Two blondes wait at a bus stop. A bus pulls up and opens the door. One of the blondes leans inside and asks the driver, "Will this bus take me to 5th Avenue?" The bus driver shakes his head and says, "No, I'm sorry." The other blonde leans inside and asks, "How about ME?"
A blonde goes into a store and sees a shiny object on the shelf. She asks the clerk, “What is that shiny object?” The clerk replies, “That is a thermos.” The blonde then asks, “What does it do?” The clerk responds, “It keeps hot things hot and it keeps cold things cold.” The blonde says, “Oh! I could use something like that! I’ll take it!” The next day, as she walks into work with her new thermos she spots her boss and shows off her shiny new thermos, “I just got this yesterday, isn’t it wonderful! It’s a thermos and it keeps hot things hot and cold things cold!” The boss asks, “And what do you have in it?” The blonde replies, “Some coffee and a popsicle.”
Q: Why was the blonde jogging backwards? A: She wanted to gain weight!
Q: Why do only 20 percent of blonde chicks lay Easter eggs? A: The rest are hunt'n peckers.
A blonde goes to an international message center to call her mother. When the man tells her it will be $300, she exclaims, "I don't have that kind of money, but I'll do ANYTHING to get a message to my mother." He tells the blonde to follow him and takes her into a back room. He unzips his pants and takes out his penis. The blonde gets on her knees, brings it toward her mouth and says, "Hello? Mom?"
A blonde desserts her home town out of shame, and colors her hair brown. She drives past a farm and sees all the sheep. She goes up to the farmer and ask, "If I guess how many sheep you have can I have one?" The farmer nodded. She continued. "159" The farmer is surprised. "How did you know?" "Lucky guess" She grabs one and gets in her car. The farmer comes up and says, "If I can guess your real hair color can I get my dog back?"
Two blondes finds a mirror on the sidewalk. The first blonde picks it up, looks into it, and says, "Hey, I know this person! I've seen her somewhere before." The second blonde takes the mirror, looks into it, and says, "Duh! Of course you have that's me!"
A blonde gets lost in her car in a snowstorm. She remembers her father's advice, "If you ever get stuck in a snowstorm, wait for a snow plow and follow it." Soon a snow plow comes by, and she follows it for about 45 minutes.
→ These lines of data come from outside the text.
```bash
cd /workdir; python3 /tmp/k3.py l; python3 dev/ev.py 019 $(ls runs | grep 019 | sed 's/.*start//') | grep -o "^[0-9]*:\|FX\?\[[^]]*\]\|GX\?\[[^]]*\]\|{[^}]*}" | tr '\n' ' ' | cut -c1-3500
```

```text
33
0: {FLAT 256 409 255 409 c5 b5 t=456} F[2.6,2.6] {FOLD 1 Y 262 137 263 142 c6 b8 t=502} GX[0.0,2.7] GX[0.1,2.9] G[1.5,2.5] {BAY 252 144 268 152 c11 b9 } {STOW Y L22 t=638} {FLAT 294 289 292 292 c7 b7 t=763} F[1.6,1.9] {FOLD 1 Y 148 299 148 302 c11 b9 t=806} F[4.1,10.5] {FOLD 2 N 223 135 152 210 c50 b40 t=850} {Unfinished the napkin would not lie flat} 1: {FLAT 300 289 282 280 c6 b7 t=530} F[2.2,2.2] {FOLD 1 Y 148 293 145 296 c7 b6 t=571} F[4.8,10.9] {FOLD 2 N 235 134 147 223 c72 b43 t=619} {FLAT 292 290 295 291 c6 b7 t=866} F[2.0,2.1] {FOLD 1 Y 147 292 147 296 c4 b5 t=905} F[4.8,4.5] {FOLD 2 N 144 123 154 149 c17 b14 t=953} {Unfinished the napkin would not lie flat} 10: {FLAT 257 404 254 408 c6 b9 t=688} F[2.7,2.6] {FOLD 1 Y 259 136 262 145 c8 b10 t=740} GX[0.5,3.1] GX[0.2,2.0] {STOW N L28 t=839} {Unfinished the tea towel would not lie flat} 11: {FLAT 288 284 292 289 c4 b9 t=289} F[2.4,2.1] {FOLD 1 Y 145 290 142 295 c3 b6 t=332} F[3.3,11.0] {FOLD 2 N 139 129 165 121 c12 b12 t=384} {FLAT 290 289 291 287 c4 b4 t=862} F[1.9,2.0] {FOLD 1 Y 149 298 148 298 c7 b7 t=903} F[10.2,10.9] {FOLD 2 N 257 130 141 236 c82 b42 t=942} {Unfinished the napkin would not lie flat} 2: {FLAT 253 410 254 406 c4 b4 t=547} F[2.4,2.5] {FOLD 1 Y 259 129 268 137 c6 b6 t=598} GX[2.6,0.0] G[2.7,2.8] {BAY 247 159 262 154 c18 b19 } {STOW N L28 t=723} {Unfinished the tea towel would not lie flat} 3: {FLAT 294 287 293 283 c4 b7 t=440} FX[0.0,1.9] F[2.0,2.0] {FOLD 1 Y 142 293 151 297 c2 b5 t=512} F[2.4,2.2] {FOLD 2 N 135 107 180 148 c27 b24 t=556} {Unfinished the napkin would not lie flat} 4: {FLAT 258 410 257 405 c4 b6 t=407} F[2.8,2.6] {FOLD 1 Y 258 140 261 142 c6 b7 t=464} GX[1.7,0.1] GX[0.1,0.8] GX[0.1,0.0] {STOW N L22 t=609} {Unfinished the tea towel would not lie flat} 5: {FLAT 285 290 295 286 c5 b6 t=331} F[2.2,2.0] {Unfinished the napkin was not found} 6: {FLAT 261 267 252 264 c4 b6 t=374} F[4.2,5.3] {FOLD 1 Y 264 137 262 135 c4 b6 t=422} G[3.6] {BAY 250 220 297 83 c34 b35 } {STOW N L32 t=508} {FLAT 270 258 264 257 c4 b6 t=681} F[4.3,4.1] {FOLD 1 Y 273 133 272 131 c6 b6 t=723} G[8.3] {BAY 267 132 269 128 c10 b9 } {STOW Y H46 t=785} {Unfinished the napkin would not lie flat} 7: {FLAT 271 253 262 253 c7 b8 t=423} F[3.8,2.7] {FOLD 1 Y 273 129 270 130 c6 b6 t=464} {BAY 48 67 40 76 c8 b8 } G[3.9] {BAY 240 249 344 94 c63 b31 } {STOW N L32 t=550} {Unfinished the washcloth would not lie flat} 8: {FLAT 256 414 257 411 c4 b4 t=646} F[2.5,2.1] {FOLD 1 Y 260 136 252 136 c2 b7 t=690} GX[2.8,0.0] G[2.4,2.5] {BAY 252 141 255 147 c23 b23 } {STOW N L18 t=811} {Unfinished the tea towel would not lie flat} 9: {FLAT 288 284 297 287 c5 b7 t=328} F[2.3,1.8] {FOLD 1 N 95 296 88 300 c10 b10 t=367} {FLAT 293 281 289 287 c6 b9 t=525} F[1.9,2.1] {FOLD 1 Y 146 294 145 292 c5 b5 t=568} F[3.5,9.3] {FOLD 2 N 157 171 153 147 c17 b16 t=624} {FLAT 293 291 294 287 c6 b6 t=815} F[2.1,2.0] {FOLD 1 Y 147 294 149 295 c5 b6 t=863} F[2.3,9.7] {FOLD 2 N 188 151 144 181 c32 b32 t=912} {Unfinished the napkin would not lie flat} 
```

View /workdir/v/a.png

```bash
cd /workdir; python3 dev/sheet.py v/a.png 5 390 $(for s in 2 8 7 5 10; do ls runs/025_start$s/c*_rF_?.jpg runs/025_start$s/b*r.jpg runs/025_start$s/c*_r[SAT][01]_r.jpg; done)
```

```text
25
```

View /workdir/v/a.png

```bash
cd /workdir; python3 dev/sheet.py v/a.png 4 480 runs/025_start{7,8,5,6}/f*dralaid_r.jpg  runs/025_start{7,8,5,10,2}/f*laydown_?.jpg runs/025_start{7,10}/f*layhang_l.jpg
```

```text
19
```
Finally, the driver of the truck gets out and asks her what she is doing. She explains the advice her father had given her. The driver says, "Well, I'm done with the parking lot here at the mall, now you can follow me over to the bank."
Q: A smart blond, Santa and a pregnant woman are on an elevator. A twenty-dollar bill lies on the ground. Who picks it up? A: The pregnant woman... the other two aren't real!
A blind guy on a bar stool shouts to the bartender, "Wanna hear a blonde joke?" In a hushed voice, the guy next to him says, "Before you tell that joke, you should know something. "Our bartender IS blonde, the bouncer is blonde. I'm a 6' tall, 200 lb black belt. The guy sitting next to me is 6'2, weighs 225 and he's a rugby player. The fella to your right is 6'5" pushing 300 and he's a wrestler. Each one of US is blonde. Think about it, Mister. Do you still wanna tell that joke?" The blind guy says, "Nah, not if I'm gonna have to explain it five f*cking times."